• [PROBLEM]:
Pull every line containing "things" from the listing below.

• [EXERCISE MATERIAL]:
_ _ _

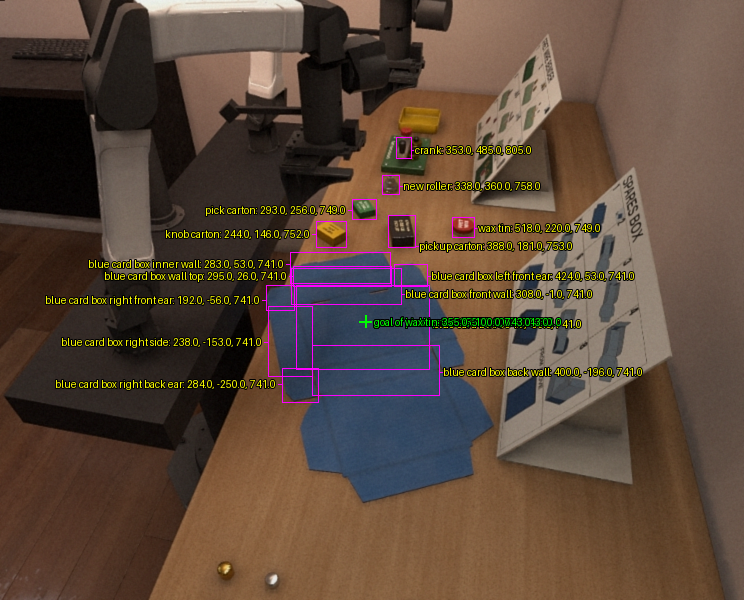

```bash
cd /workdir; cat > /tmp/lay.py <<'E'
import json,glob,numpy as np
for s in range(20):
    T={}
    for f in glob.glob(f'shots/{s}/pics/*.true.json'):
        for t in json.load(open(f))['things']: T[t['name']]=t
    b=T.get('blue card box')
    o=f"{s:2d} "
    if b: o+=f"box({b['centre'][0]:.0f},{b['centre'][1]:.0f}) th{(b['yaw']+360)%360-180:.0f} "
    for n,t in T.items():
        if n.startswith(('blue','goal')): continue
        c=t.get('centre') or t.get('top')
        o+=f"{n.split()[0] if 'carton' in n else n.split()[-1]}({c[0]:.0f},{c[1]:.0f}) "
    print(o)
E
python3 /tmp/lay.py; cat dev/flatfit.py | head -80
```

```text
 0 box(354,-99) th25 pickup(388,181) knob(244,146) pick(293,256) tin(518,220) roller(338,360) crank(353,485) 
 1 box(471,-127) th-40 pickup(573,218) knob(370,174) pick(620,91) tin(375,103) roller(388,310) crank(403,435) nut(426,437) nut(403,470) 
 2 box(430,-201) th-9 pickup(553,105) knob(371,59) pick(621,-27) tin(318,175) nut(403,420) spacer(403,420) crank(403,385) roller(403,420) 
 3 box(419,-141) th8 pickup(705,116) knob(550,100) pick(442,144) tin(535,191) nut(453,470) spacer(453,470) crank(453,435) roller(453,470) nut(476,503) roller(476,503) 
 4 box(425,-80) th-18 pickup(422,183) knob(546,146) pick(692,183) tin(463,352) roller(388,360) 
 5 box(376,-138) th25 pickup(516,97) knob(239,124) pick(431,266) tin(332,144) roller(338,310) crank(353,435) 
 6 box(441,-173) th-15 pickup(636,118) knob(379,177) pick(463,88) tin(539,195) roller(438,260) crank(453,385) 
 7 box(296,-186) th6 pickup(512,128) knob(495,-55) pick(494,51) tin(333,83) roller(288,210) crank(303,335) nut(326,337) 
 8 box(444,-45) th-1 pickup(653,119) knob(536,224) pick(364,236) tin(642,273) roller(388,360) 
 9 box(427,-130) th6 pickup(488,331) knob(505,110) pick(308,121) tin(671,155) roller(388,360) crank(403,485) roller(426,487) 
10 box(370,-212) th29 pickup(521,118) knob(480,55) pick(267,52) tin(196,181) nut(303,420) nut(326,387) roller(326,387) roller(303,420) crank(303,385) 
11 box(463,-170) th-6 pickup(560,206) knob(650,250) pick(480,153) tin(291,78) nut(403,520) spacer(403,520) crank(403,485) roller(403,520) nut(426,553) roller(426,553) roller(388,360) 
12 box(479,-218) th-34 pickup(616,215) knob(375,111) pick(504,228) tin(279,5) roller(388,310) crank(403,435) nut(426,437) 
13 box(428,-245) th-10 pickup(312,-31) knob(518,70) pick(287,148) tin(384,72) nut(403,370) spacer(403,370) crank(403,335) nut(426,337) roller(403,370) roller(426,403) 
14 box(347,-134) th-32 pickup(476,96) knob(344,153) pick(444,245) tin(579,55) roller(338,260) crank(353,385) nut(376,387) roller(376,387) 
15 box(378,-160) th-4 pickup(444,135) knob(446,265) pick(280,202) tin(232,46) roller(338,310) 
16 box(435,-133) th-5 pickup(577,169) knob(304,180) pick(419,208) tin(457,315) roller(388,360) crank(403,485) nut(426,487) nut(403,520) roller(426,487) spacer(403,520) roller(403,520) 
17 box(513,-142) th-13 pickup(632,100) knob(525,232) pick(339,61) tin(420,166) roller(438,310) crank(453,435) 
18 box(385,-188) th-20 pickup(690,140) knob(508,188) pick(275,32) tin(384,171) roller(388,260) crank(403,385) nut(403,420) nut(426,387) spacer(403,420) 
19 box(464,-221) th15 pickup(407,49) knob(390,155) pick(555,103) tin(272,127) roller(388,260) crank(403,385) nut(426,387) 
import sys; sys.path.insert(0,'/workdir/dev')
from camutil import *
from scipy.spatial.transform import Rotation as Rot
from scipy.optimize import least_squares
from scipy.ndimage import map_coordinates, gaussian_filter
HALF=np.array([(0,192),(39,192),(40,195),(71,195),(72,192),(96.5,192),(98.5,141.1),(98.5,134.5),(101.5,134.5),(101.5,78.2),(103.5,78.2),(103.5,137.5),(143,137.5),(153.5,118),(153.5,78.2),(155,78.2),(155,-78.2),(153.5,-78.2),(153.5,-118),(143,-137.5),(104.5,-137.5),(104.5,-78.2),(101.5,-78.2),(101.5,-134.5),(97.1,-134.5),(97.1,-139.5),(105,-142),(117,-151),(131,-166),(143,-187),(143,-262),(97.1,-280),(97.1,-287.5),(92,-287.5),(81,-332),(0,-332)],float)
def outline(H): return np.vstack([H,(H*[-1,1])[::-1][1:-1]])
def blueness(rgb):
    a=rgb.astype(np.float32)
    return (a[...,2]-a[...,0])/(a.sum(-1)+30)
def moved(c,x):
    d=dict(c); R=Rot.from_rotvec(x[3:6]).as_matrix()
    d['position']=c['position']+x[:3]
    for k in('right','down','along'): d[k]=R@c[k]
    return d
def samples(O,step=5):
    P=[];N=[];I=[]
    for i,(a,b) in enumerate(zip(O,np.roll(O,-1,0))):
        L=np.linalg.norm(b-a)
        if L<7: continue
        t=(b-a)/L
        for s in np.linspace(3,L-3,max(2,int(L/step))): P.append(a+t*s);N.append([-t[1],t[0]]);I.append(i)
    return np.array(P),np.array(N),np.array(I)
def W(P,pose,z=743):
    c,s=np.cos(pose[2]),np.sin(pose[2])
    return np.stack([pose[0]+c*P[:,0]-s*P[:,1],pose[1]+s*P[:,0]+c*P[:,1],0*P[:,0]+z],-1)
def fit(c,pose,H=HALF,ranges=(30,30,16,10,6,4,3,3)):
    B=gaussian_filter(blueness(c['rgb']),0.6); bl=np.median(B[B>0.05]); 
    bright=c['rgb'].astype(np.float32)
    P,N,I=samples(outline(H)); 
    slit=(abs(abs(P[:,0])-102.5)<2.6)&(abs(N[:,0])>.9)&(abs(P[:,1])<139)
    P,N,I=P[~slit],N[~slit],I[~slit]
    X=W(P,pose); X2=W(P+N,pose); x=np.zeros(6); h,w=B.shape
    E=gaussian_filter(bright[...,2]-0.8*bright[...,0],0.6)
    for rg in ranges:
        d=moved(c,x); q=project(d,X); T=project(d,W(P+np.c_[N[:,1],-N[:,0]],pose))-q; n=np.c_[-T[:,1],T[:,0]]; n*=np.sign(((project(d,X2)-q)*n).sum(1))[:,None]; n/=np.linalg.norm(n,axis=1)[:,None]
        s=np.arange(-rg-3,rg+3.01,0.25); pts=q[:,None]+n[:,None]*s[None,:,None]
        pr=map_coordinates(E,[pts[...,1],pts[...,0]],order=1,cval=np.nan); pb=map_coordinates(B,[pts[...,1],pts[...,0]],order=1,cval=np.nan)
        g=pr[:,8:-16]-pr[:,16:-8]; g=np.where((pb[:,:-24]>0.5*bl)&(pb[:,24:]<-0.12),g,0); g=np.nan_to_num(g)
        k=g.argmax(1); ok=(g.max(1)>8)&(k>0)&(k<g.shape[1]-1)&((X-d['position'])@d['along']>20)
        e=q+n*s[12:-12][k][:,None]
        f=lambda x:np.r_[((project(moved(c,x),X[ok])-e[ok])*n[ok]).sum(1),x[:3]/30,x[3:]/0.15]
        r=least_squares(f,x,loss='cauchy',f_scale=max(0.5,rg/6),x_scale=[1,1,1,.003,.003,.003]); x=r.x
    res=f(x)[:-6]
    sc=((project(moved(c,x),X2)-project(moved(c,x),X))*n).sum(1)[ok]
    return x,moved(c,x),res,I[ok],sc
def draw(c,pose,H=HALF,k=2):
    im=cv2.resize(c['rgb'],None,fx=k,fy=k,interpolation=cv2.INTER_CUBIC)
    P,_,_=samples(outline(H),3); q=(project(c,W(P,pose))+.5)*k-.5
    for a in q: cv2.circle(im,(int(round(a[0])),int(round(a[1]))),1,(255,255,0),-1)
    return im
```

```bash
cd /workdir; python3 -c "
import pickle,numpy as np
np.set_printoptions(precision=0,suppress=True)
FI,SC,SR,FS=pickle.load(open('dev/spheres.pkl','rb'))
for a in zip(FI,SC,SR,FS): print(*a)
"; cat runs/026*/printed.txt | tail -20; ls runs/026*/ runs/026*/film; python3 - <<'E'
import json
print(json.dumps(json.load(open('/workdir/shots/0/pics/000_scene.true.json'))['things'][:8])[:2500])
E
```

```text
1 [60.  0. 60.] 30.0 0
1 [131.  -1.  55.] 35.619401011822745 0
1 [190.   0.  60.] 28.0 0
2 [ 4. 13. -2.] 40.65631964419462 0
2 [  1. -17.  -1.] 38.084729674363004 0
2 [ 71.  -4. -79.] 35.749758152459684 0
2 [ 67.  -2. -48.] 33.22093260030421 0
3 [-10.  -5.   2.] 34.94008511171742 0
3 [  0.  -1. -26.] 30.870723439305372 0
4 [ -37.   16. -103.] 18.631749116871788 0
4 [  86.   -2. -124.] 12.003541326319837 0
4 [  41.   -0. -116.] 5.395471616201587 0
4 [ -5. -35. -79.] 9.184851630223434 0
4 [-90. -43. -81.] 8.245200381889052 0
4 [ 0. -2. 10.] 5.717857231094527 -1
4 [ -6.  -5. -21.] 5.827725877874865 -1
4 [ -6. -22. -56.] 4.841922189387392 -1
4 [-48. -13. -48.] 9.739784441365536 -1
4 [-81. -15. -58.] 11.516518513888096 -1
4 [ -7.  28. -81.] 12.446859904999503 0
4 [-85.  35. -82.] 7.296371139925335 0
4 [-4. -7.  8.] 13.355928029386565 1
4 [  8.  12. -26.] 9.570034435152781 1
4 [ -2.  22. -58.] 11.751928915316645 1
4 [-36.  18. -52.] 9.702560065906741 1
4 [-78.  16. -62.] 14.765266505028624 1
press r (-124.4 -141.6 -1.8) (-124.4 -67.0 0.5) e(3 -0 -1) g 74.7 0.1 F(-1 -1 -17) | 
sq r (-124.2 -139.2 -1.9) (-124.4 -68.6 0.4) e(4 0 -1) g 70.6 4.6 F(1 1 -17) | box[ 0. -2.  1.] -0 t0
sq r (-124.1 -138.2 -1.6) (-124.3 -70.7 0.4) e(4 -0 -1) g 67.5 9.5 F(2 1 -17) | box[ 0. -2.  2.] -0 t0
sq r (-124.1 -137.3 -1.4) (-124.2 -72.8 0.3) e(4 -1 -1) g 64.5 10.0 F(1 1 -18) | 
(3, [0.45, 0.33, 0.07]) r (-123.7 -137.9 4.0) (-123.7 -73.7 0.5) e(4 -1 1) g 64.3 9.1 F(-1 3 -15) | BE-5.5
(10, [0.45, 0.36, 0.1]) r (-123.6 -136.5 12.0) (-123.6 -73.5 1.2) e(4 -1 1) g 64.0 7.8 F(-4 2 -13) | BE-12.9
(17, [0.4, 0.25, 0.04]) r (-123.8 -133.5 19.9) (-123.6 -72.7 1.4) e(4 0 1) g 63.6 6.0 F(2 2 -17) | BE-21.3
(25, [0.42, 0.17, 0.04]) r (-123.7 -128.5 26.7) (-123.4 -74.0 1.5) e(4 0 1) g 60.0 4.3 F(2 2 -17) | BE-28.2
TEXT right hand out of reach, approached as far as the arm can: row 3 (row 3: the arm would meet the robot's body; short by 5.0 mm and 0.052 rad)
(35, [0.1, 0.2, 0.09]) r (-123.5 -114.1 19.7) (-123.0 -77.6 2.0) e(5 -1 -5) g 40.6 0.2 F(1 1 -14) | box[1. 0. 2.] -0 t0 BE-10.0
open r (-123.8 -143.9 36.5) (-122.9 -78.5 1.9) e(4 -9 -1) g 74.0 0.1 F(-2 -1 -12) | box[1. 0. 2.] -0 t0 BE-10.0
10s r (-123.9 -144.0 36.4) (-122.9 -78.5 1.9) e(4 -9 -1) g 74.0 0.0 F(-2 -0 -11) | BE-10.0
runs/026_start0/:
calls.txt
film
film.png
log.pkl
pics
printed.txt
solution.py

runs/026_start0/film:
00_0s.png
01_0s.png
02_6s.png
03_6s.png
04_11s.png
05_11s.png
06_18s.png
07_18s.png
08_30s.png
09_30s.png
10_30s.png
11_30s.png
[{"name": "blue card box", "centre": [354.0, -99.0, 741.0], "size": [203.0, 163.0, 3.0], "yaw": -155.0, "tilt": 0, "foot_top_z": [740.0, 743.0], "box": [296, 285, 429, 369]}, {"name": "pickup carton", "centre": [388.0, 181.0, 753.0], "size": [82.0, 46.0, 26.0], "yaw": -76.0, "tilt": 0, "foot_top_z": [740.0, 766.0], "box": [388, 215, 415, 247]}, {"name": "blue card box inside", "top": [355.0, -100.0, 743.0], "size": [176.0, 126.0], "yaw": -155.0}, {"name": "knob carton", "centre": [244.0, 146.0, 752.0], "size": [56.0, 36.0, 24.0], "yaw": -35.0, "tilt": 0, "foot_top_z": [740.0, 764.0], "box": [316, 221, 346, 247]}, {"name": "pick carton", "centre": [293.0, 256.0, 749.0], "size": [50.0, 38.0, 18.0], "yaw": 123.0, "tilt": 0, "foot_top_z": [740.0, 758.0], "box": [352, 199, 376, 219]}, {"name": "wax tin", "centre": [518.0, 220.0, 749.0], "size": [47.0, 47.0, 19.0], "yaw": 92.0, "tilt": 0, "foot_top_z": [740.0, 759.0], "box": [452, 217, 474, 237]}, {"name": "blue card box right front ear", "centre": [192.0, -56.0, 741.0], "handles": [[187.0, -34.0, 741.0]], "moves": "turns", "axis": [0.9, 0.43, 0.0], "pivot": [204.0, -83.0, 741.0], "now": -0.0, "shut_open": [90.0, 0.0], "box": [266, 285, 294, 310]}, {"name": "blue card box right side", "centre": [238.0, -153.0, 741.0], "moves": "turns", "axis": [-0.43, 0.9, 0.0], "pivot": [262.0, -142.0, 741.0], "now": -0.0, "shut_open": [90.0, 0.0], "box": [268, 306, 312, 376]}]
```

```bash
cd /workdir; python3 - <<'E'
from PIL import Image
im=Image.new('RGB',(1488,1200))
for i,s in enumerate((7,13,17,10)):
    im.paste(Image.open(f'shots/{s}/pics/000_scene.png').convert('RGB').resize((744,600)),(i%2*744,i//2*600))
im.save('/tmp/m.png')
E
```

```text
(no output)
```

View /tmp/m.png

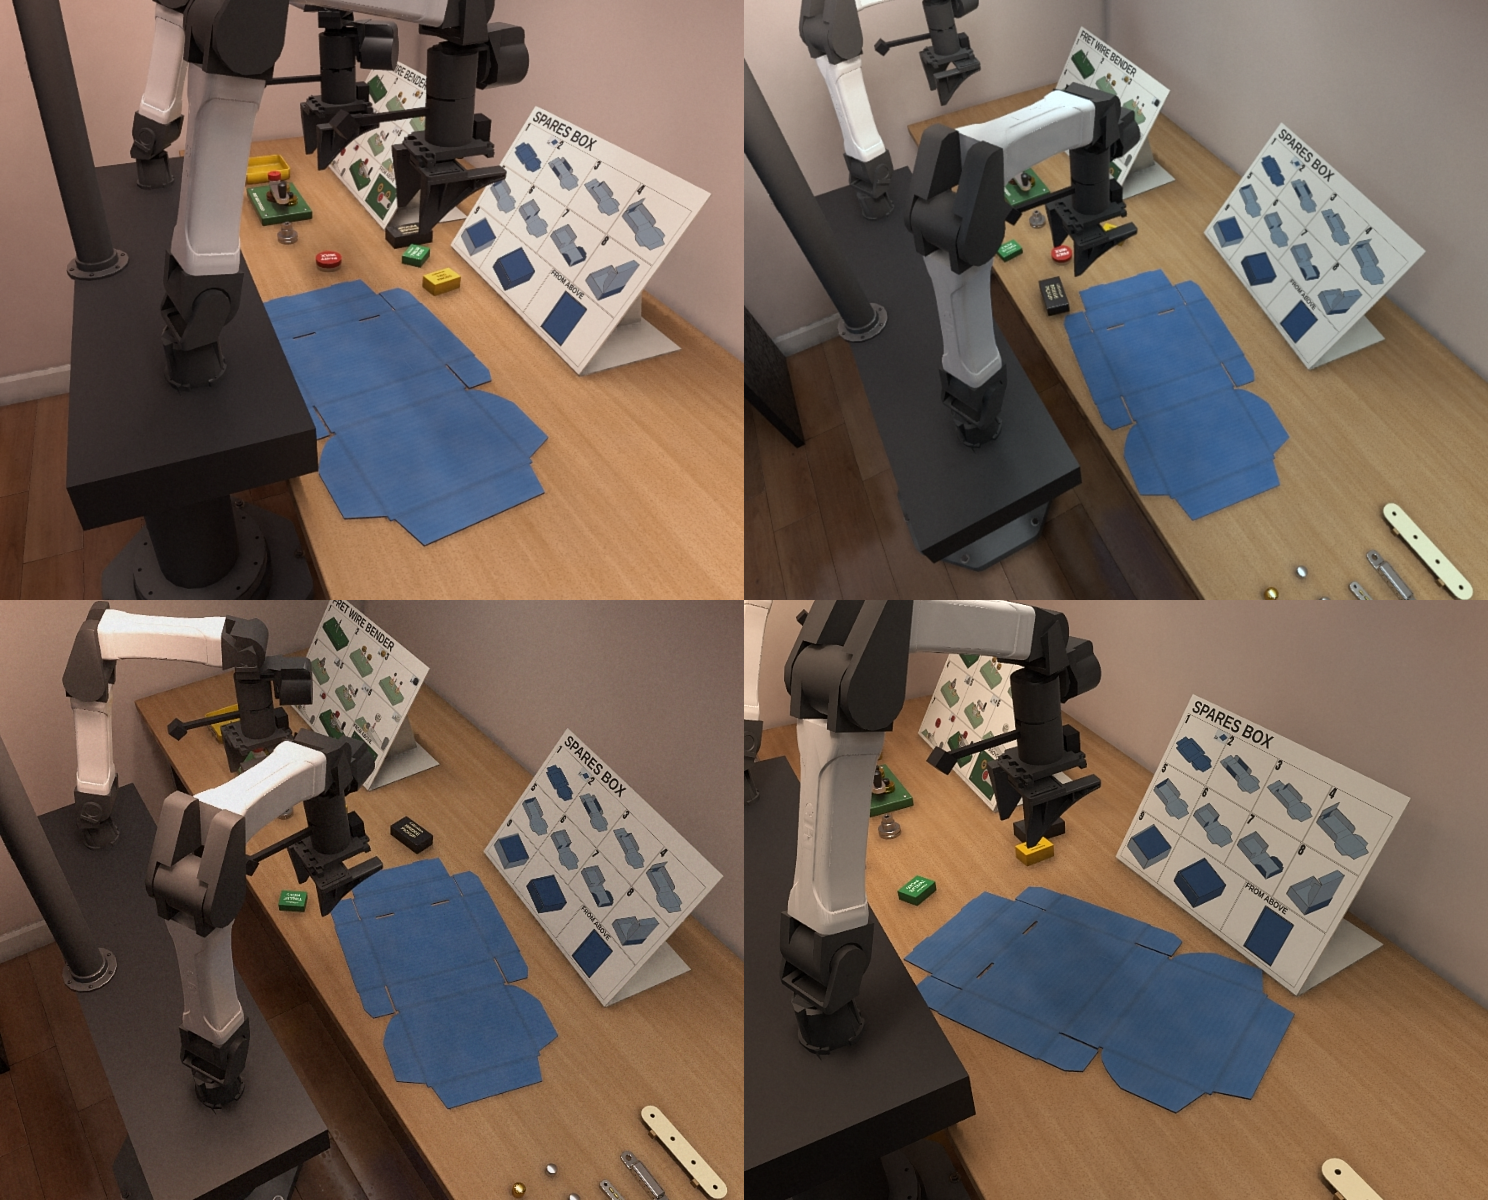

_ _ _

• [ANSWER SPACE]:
        for t in json.load(open(f))['things']: T[t['name']]=t
print(json.dumps(json.load(open('/workdir/shots/0/pics/000_scene.true.json'))['things'][:8])[:2500])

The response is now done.